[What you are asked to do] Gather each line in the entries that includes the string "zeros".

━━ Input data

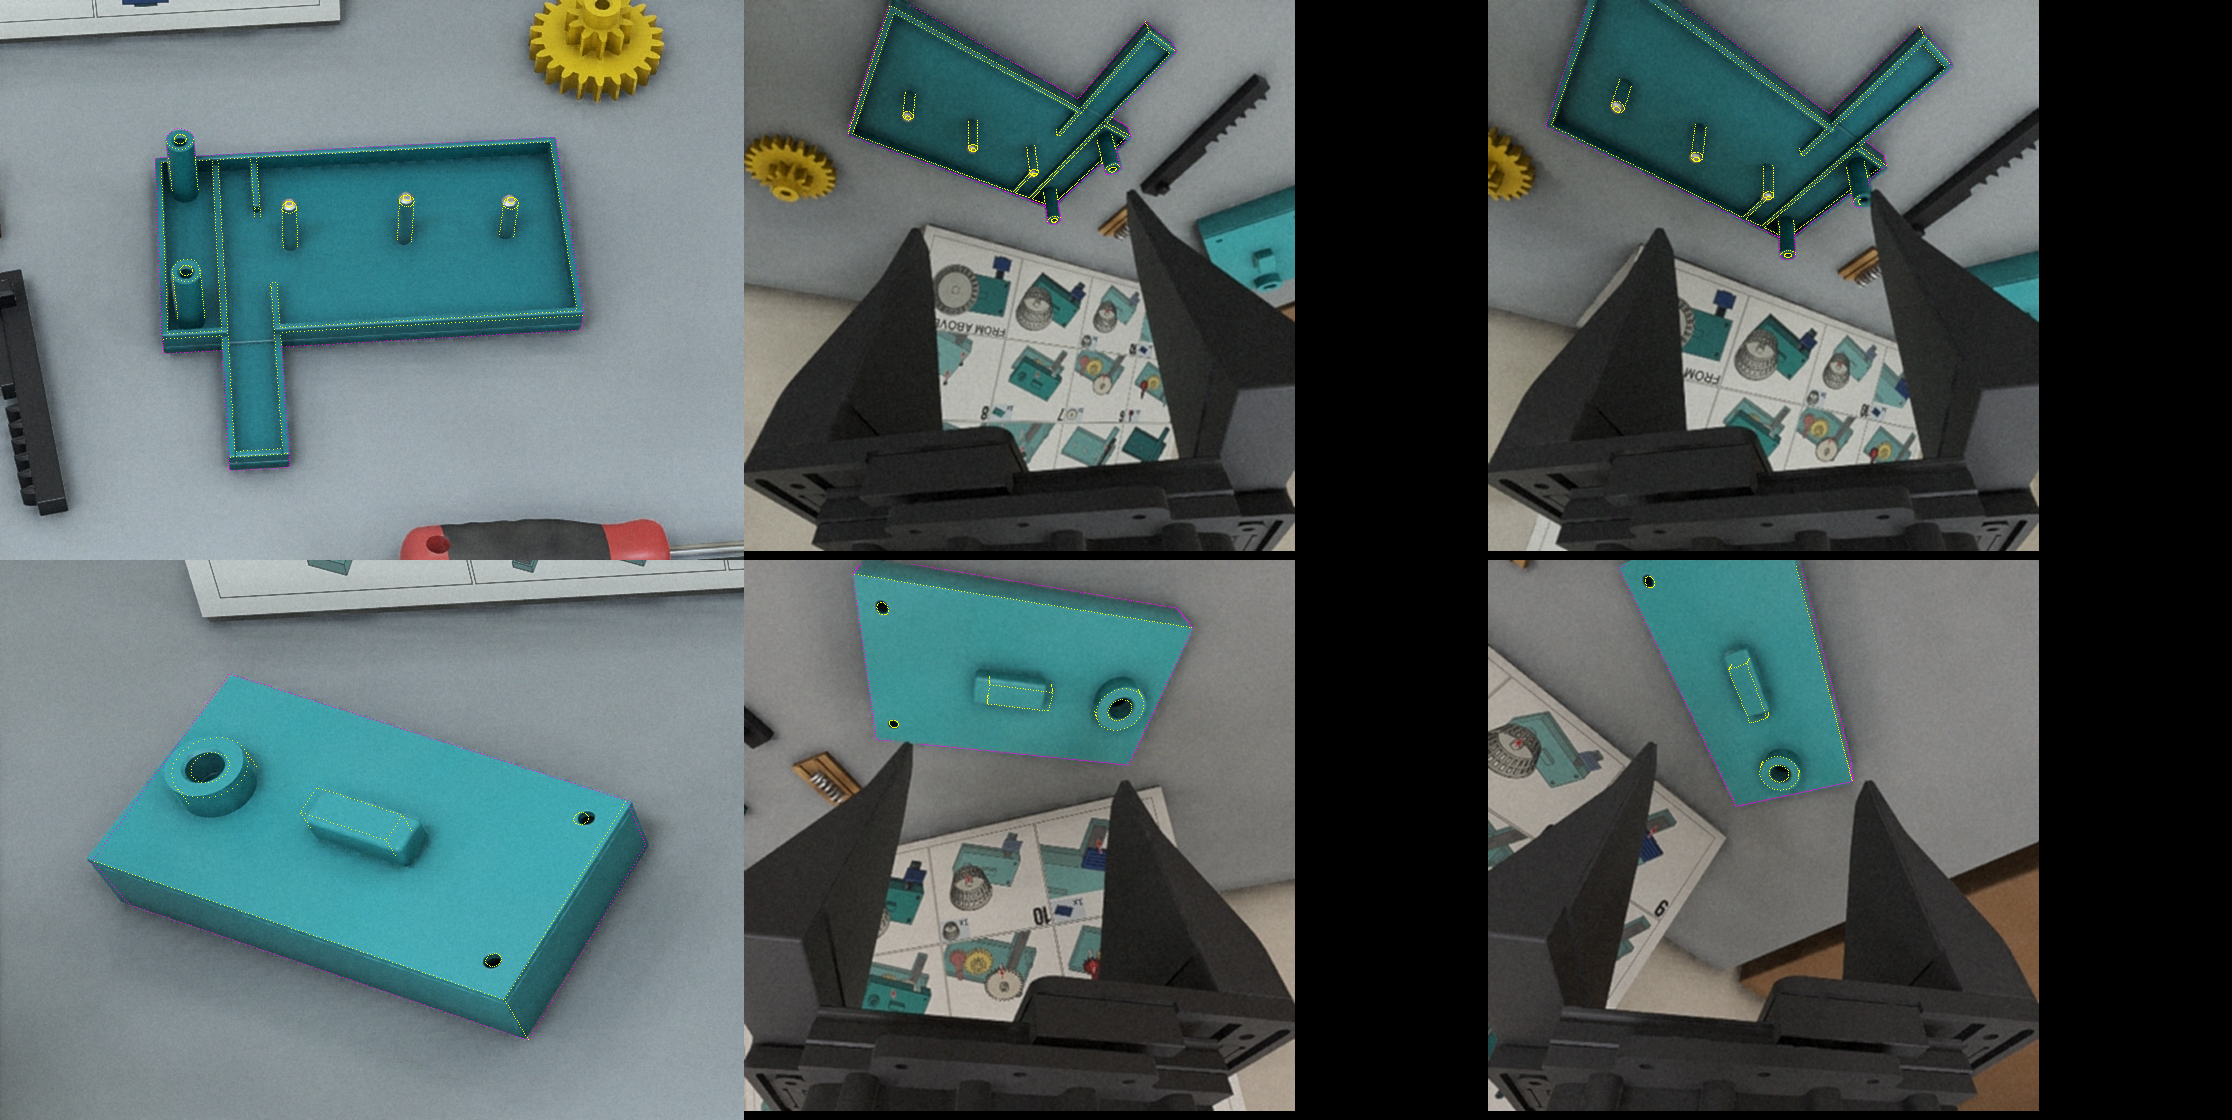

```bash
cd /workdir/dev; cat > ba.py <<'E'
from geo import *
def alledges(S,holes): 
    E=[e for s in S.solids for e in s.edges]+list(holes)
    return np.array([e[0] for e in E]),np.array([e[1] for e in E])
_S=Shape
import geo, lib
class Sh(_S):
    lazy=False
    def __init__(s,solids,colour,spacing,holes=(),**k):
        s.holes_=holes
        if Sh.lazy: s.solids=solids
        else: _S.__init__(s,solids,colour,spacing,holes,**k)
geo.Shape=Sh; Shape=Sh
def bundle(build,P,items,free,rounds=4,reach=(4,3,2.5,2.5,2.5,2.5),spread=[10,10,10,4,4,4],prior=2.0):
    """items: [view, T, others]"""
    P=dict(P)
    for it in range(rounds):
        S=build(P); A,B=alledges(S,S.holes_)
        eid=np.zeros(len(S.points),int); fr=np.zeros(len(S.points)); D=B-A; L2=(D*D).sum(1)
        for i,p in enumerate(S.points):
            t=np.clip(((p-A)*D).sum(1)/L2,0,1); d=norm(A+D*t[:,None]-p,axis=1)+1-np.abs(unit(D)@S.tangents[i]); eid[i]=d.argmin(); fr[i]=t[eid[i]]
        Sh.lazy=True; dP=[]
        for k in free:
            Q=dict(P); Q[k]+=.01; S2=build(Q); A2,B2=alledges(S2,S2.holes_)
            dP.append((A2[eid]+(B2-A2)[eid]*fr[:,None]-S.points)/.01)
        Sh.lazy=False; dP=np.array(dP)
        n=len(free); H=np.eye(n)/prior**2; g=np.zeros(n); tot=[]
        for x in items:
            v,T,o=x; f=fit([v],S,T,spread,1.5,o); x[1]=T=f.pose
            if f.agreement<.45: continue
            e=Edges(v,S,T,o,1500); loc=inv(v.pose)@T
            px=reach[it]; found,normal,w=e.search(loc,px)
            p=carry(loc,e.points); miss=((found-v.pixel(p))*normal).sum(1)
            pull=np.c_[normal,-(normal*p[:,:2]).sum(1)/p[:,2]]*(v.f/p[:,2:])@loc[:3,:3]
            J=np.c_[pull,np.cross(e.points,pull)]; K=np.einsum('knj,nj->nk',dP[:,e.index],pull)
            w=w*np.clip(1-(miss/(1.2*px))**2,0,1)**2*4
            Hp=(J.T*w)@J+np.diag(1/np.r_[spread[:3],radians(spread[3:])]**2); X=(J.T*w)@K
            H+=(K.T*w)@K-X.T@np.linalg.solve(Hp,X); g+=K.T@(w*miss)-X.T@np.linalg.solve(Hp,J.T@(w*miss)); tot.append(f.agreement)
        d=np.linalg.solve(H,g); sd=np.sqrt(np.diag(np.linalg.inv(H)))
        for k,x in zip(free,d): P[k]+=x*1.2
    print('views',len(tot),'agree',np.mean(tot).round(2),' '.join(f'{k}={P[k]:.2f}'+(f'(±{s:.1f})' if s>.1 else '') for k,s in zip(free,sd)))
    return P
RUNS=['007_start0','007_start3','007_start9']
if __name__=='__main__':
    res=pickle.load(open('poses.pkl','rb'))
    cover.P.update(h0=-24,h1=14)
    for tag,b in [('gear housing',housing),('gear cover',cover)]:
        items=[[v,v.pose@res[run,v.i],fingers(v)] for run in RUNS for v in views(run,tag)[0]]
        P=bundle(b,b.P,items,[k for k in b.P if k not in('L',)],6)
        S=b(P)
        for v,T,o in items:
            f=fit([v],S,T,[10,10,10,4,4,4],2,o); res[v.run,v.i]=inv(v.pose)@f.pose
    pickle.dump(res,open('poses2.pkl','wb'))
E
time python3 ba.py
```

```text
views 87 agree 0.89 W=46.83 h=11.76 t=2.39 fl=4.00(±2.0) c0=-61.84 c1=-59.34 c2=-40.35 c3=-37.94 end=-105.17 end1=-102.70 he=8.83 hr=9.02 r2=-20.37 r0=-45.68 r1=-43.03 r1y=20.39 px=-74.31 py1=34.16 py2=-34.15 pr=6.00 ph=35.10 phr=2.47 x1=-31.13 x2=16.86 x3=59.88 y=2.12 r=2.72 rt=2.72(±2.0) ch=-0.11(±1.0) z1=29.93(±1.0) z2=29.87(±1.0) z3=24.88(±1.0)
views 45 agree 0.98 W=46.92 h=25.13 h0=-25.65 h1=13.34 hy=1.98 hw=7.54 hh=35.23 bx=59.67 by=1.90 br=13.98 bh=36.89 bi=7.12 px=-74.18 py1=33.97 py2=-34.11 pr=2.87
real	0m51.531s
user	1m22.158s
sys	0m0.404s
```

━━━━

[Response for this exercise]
        eid=np.zeros(len(S.points),int); fr=np.zeros(len(S.points)); D=B-A; L2=(D*D).sum(1)
        n=len(free); H=np.eye(n)/prior**2; g=np.zeros(n); tot=[]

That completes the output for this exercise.